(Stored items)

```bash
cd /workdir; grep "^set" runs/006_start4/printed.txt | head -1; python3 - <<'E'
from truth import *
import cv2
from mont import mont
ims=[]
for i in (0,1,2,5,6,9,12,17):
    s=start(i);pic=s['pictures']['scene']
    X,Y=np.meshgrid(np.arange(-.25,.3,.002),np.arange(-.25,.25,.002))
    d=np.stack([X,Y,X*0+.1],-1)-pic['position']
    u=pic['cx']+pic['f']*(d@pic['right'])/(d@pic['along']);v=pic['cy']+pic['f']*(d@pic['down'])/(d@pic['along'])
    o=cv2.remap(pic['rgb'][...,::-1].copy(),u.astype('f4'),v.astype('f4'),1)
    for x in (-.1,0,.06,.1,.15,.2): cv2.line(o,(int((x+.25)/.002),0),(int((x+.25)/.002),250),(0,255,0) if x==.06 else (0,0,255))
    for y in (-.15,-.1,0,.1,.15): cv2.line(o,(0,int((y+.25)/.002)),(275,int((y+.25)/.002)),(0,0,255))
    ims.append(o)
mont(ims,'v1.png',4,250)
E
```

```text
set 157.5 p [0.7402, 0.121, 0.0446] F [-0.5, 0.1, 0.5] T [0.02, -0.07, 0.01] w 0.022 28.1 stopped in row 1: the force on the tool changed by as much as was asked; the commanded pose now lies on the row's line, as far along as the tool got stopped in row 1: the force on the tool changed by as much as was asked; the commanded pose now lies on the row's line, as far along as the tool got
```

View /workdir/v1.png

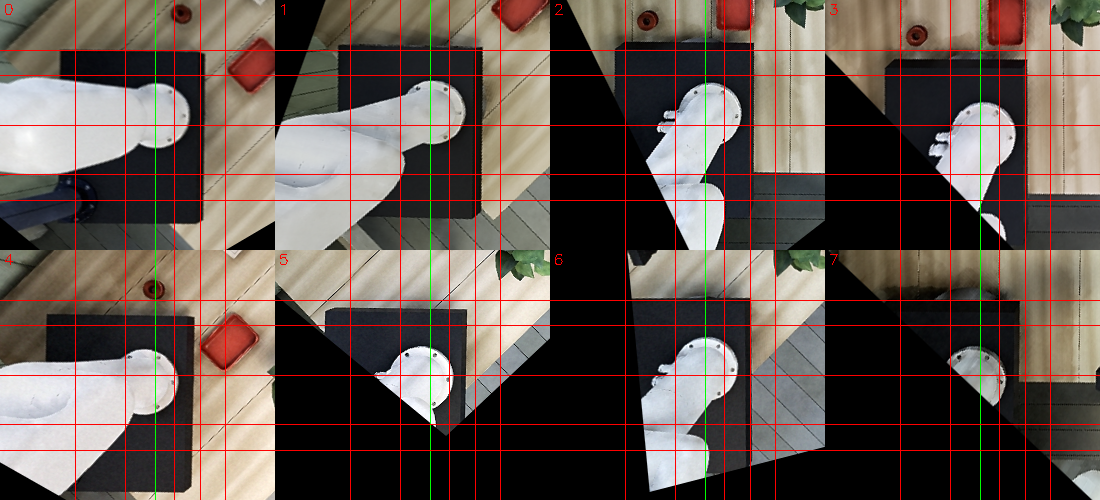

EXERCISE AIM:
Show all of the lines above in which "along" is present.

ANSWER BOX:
    u=pic['cx']+pic['f']*(d@pic['right'])/(d@pic['along']);v=pic['cy']+pic['f']*(d@pic['down'])/(d@pic['along'])
set 157.5 p [0.7402, 0.121, 0.0446] F [-0.5, 0.1, 0.5] T [0.02, -0.07, 0.01] w 0.022 28.1 stopped in row 1: the force on the tool changed by as much as was asked; the commanded pose now lies on the row's line, as far along as the tool got stopped in row 1: the force on the tool changed by as much as was asked; the commanded pose now lies on the row's line, as far along as the tool got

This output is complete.